Tim Burton, on the other hand, provides the world a special case – he thinks that his reasoning behind the lack of diversity in his recent films is justifiable. Interesting. The public has just started to realise that he never really casts people of colour in his feature films alone, as it’s always predominantly white or just Johnny Depp and Helena Bonham Carter as the main actors with a few white people as their supporting actors.

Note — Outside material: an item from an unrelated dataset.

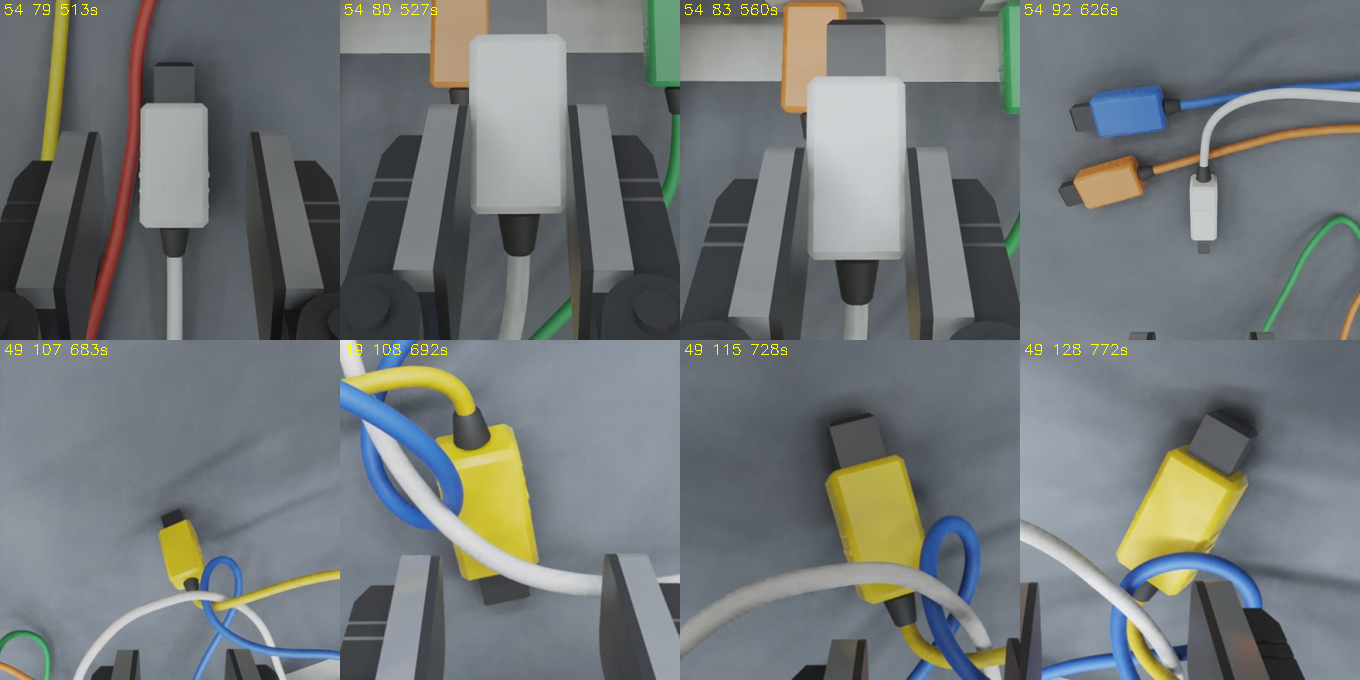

Just recently, Rachel Simon of Bustle interviewed Tim Burton regarding the lack of diversity within most, if not, all of his films. He states:

“Nowadays, people are talking about it more,” he says regarding film diversity. But “things either call for things, or they don’t. I remember back when I was a child watching The Brady Bunch and they started to get all politically correct. Like, OK, let’s have an Asian child and a black. I used to get more offended by that than just… I grew up watching blaxploitation movies, right? And I said, that’s great. I didn’t go like, OK, there should be more white people in these movies.”

One of the most powerful Hollywood directors in our generation thinks that just because he watched blaxploitation films and didn’t complain about the lack of white people featured in them, people of colour shouldn’t complain about the lack of their representation in his films; a version of a well-known phrase: “Well, I talk to black people – I’m not racist”.

To me, he’s disregarding the existence of the people of colour who watch his films, who support his projects, and those who support him as a whole – as if people of colour’s very existence and presence in his films are not always necessary. That’s a problem.